Context is certainly important. Because this time, it was the most achingly beautiful song I had ever heard.

Holding V’s hand as we looked at the stars, trying not to fall asleep. Ever have one of those nights that you wish would never end? V and I had so many of them – going to Whataburger at 3am, driving for the sake of it, holding each other in his bed with the lights on, both of us very much minutes from slumber but too stubborn to turn out the light. Like everything would disappear if our consciousness did.
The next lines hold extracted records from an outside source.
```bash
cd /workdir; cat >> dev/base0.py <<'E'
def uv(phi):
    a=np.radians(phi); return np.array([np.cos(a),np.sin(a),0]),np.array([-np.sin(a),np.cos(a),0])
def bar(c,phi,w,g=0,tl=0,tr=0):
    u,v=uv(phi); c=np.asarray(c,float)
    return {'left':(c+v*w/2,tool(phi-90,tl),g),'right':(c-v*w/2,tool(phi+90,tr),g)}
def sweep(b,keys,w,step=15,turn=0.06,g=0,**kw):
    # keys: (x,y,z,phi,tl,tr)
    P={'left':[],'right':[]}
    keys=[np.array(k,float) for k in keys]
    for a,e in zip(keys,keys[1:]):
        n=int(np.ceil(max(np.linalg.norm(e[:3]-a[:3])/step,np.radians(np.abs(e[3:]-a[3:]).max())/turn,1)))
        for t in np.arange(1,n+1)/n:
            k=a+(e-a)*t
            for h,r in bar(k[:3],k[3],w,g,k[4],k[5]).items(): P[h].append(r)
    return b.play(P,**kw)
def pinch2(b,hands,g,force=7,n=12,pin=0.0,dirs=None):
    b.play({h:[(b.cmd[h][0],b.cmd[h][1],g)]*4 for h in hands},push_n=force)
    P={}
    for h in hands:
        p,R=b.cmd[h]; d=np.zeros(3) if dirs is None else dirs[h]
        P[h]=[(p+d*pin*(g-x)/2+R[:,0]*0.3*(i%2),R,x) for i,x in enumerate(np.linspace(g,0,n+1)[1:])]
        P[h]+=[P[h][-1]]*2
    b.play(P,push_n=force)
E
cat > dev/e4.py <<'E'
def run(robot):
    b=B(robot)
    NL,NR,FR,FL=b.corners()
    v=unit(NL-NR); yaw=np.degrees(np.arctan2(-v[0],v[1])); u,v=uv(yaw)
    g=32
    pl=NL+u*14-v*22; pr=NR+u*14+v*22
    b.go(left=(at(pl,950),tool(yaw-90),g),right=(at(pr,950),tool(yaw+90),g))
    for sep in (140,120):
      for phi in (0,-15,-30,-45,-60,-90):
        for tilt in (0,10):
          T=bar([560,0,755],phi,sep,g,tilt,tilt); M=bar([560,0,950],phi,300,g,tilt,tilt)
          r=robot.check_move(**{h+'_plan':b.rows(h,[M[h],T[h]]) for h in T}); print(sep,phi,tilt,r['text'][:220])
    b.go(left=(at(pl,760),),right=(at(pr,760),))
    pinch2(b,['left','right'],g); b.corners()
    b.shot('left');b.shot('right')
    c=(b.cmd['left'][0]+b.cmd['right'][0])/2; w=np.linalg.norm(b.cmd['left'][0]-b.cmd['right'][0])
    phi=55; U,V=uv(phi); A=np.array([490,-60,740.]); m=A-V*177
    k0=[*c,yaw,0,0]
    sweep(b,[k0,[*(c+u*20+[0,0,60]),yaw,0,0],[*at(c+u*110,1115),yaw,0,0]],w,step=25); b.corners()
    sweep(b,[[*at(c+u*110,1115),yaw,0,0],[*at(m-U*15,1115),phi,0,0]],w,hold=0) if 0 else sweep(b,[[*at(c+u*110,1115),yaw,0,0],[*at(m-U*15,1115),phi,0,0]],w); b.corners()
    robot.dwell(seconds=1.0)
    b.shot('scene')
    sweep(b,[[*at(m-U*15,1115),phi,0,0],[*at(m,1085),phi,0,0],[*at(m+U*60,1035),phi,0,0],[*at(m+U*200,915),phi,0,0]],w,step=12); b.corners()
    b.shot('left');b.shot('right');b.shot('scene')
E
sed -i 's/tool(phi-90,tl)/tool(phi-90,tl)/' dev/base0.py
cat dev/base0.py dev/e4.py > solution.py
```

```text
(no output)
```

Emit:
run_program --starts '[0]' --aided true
I looked up at V, and looked at the stars. Felt the warmth of his hand in mine, the cool Texas evening, the pluck of the banjo and all the once cacophonous voices melting in with the voices of the people in the hotel and on the street. Like an odd little lullaby for our odd little love. And then her voice cuts through the noise, the banjo stops –
“We went through hell, we went through hell, all’s well that ends well, well, well well, well, well….well”
I thought it was one of the most pure and perfect moments I had ever experienced. And my heart soared thinking that maybe this could be one of many experiences, many soft, quiet, intimate instances that we would look back on over the course of our long, happy lives.
You know how that song ends.

As fate or the universe or providence would have it, I’m writing this on the year anniversary of that night in Marfa. I don’t really believe in those things anymore.
The context is tweaked a little. The voices sound a little bit more out of step. The banjo sounds a little less comfortable, a little more melancholy, the piano a little more weighted – more odd little funeral dirge than odd little lullaby. The lines “We went through hell, we went through hell…”, which used to feel uplifting – triumphant even – now feel like foreshadowing.
It’s hard to parse what changed from that night, a year ago. I don’t understand, and I don’t think I ever will, going between thoughts of how I could’ve possibly fucked this up, how he could’ve fucked this up, how this could’ve ever been fucked up. Not knowing how much the context of the song, and the memory, would morph and change. And that regardless of the deep pain, I want to collect and preserve something that still is somehow so beautiful.
“All’s well that end’s well, well well well well well well….”
It could be “well, well, well, here we are again, in misery”. Or it could be that all is really well, or will be well, or could end well, I reassure you. Context is important, I always felt that. I suppose what I didn’t realize is how much could change, and yet stay so miraculously the same.